Вскоре я заметил, что воздух загустел, стал вязким, и где-то в центре всего стучит медленный, гулкий пульс. Мне захотелось подняться, но я почему-то забыл, как это делается, не то что физически не в состоянии, а не мог мысль собрать и направить на это дело. Случай скорее интересный, чем огорчительный, и ужасно забавный. Я был словно гуттаперчевый мячик на резинке, которая, гудя, растягивалась, тянулась вверх по лестнице, в потайную комнату, где, я представлял себе, ждет меня А. — сидит, подобрав ноги, в изножье нашей постели, в уголке рта тлеет сигарета, один глаз прищурен от дыма, подбородок прижат к коленям — и греет ладонями озябшие босые ступни, моя девочка-обезьянка. Хотелось бы знать, еще когда ты была со мной, у тебя тоже бывали такие переходы от желания к скуке, которые меня так смущали? Иногда, даже прижимая тебя к груди, я вдруг чувствовал, что мне ужасно хочется оказаться где-нибудь в другом месте, остаться одному, освободиться. (Зачем я вспоминаю об этом, зачем пишу такие вещи, когда на самом деле мне хочется только одного: выть от боли так страшно и пронзительно, чтобы ты услышала, где бы ты сейчас ни находилась, и кровь в твоих жилах превратилась бы в воду.) В носу у меня защекотало, и я понял, немного удивившись и почему-то обрадовавшись, что сейчас расплачусь.
6
Ваше здоровье (ирл.).
— Беда с моими работами та, — мрачно говорил Голл, — что лучшие из них никто не оценит по достоинству.
Франси хмыкнул. «Что верно, то верно», — согласился он, и пес у его ног поднял голову и посмотрел на него с укоризной.
Сорочьи глазки Голла затуманились, рябой нос из вишневого стал яростно свекольным.
Я великодушно поинтересовался, глотая непролитые слезы, какого рода работы он пишет. (Кажется, я тогда еще думал, что он тоже простой маляр.) Он бросил на меня еще один черный взгляд и не снизошел до ответа.
— С фигурами! — громко ответил за него Франси и изобразил ладонями в воздухе округлые формы. — Отличные вещи. Лесные сцены, девчонки в рубашонках. — Он шлепнул меня по колену. — Вы бы посмотрели, вполне в вашем вкусе. Можете мне поверить.

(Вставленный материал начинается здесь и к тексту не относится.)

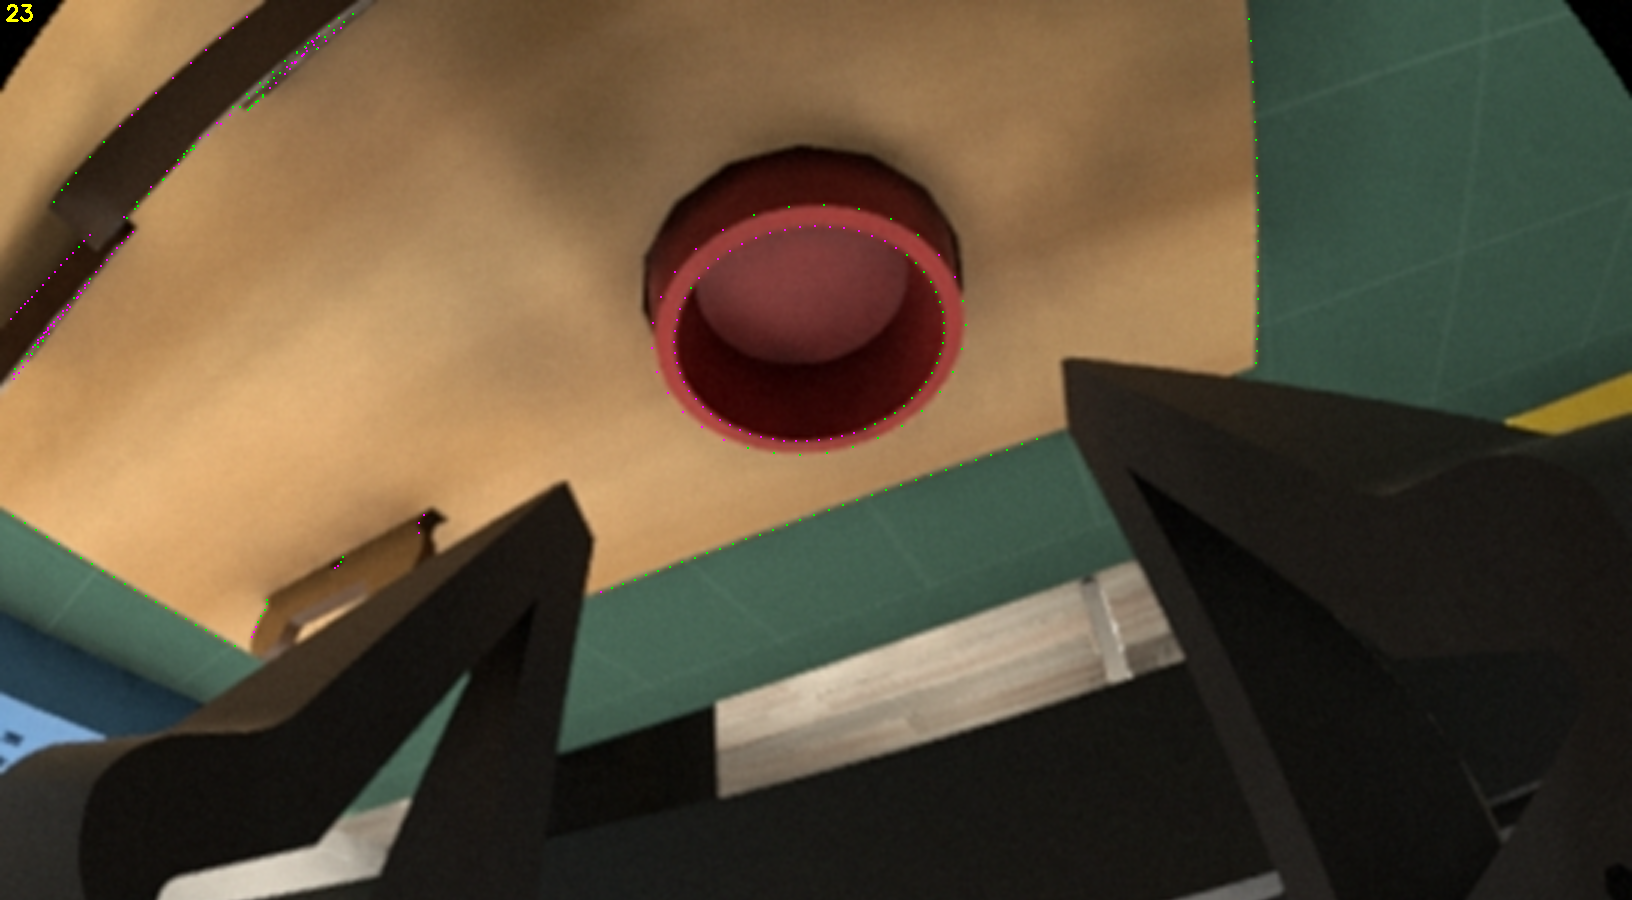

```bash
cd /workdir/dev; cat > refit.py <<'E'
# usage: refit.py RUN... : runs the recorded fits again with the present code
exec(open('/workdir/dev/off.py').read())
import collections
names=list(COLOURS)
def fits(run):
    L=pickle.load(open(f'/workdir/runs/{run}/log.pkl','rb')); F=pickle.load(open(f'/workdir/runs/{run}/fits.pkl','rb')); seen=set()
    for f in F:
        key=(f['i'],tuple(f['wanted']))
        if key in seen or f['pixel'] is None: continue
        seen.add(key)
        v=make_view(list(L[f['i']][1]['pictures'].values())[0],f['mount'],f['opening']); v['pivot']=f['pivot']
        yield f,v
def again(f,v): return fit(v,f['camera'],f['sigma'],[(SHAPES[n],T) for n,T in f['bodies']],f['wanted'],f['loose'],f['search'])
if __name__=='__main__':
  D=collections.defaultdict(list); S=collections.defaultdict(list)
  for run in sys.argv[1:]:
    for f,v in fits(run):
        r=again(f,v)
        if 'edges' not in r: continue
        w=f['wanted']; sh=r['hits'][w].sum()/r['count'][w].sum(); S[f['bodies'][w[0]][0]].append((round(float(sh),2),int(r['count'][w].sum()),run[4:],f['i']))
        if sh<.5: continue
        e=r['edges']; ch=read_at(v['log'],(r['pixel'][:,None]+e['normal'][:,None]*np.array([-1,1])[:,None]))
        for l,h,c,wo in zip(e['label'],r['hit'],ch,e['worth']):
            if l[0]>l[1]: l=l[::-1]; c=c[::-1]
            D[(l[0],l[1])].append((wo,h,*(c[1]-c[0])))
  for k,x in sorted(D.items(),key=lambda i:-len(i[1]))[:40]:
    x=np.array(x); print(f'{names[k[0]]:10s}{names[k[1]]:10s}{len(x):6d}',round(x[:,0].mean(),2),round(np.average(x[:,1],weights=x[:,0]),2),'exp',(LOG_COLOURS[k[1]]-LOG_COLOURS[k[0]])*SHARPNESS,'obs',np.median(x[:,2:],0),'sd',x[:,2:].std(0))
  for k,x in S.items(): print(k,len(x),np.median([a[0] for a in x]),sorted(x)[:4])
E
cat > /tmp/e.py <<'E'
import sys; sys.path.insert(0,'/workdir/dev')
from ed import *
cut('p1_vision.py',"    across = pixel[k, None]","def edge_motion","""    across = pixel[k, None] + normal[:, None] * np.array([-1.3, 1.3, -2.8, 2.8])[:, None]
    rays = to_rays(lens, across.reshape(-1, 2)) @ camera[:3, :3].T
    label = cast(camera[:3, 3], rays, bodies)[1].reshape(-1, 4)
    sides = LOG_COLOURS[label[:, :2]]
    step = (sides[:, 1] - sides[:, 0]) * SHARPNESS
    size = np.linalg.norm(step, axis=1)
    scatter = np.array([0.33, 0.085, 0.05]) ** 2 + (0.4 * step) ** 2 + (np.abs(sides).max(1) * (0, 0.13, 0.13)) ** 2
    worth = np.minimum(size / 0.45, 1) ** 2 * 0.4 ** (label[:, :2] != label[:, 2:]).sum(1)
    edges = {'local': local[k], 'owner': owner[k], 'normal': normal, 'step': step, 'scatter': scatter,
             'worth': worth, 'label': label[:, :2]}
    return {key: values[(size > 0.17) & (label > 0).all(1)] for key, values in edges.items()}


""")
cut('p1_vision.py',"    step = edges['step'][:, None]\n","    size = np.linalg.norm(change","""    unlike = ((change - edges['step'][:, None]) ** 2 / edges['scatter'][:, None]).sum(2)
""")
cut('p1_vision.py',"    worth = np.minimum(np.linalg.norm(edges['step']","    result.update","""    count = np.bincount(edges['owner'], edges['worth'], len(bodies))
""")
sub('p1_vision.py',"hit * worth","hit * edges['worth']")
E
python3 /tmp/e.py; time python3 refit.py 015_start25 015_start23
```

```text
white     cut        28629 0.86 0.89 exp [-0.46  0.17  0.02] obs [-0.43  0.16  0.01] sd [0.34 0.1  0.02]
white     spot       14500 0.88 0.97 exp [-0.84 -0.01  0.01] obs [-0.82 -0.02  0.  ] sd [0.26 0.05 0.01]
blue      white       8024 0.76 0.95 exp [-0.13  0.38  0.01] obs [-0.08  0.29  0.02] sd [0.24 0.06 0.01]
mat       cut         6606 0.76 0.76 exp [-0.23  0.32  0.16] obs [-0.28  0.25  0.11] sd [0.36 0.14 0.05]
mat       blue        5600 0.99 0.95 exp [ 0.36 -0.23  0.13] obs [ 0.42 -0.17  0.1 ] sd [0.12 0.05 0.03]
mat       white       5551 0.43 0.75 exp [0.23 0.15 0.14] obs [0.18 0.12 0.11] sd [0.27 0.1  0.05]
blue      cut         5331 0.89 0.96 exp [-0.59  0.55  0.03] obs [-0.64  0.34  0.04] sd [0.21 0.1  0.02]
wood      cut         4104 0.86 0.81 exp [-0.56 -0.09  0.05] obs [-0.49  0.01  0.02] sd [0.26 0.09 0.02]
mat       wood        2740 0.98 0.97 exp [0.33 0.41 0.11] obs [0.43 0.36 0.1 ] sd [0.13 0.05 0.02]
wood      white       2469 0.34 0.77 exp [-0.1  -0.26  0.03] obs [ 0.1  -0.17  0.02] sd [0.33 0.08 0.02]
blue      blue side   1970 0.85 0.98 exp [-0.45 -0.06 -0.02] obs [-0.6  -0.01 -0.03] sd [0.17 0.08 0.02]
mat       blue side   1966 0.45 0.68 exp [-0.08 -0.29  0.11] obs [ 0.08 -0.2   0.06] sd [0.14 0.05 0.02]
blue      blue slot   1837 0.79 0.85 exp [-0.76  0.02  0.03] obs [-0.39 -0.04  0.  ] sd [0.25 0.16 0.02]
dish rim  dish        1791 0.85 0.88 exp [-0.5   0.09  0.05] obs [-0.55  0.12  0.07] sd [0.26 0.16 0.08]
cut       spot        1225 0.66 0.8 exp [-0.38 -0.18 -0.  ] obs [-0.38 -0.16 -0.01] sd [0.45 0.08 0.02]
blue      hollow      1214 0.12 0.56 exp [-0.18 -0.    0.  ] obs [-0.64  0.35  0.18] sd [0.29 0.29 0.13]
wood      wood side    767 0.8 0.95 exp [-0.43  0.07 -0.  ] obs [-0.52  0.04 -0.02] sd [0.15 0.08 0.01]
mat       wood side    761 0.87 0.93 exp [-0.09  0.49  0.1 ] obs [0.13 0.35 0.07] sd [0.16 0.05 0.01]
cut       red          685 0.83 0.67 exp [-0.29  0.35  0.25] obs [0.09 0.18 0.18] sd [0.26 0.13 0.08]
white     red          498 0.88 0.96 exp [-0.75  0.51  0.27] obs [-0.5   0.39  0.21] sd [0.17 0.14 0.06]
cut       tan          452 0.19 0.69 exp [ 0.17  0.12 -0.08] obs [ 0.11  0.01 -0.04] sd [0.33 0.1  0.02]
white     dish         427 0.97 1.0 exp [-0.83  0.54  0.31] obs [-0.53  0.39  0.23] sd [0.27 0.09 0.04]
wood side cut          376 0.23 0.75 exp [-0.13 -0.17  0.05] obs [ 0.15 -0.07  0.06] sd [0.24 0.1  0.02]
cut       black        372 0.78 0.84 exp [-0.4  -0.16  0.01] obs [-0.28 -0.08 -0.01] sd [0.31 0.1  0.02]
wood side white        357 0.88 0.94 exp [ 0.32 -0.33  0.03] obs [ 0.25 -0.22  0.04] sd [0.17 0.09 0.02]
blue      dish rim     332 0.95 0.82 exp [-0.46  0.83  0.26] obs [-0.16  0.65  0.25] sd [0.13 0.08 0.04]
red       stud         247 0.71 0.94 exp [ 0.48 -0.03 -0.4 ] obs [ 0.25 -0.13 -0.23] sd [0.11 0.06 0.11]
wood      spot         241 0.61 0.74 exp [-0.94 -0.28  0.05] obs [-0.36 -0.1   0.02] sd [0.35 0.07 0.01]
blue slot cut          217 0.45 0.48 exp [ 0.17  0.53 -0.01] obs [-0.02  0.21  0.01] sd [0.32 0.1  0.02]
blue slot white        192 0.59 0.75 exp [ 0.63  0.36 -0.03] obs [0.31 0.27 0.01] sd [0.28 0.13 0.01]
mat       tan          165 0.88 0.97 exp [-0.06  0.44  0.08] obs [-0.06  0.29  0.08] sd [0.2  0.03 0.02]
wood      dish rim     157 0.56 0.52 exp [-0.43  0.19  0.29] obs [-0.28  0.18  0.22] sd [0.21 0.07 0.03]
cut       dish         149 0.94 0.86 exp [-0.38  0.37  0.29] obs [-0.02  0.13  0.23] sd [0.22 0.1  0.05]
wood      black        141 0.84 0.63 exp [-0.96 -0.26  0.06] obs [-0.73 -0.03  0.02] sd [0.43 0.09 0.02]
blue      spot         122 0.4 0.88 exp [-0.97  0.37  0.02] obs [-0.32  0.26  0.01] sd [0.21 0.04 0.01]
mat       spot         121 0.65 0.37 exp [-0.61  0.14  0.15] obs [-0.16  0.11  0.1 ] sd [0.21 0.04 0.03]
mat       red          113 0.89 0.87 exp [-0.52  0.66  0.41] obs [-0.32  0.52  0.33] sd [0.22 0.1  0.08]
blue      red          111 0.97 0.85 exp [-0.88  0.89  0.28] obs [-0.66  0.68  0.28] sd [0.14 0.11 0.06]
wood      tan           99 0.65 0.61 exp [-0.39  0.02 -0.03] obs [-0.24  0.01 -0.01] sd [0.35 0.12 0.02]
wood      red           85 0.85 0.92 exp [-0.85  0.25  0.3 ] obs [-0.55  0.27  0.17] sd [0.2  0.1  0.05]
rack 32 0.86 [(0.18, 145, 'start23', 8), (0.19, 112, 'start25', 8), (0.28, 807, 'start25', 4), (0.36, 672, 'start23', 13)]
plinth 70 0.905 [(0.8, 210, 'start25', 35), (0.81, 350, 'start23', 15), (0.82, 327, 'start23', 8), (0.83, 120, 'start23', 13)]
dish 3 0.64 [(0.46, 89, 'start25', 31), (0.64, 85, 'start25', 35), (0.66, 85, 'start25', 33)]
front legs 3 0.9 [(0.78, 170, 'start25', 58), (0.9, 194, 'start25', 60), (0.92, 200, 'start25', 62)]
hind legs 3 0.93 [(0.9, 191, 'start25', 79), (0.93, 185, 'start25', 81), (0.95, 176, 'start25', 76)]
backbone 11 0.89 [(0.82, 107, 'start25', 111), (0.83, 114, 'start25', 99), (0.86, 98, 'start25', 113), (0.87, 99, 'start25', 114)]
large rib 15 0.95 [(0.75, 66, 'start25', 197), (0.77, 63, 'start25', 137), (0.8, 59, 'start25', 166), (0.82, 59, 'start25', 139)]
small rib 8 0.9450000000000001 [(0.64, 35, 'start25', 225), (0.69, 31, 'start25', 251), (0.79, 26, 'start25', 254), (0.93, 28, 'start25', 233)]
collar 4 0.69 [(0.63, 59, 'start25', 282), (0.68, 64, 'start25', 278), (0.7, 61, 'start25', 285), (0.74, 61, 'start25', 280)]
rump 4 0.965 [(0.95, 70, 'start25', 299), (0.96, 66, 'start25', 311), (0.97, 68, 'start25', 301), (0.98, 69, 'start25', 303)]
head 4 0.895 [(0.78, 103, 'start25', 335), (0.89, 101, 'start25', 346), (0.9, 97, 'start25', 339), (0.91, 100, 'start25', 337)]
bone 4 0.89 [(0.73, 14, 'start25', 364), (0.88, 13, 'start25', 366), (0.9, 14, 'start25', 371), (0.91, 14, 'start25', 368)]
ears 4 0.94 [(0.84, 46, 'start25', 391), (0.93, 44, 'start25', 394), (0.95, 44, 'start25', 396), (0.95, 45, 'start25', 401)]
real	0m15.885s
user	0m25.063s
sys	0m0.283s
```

Голл оглянулся на него в негодовании.
— Заткни глотку, Франси, — выговорил он заплетающимся языком.
Я принялся им рассказывать о своей встрече с инспектором Хэккетом. На мой взгляд, это была ужасно смешная история. Я широко размахивал руками и уснащал свою речь остроумными выражениями. «Да ну? Ей-богу?» — переспрашивал Франси. Глаза у него смотрели в разные стороны, и когда он вздумал закурить, то рассыпал на пол всю пачку сигарет, а Голл рассмеялся во всю глотку. Раскочегарив наконец курево, Франси затих и задумался, кивая и подслеповато глядя мне в колени.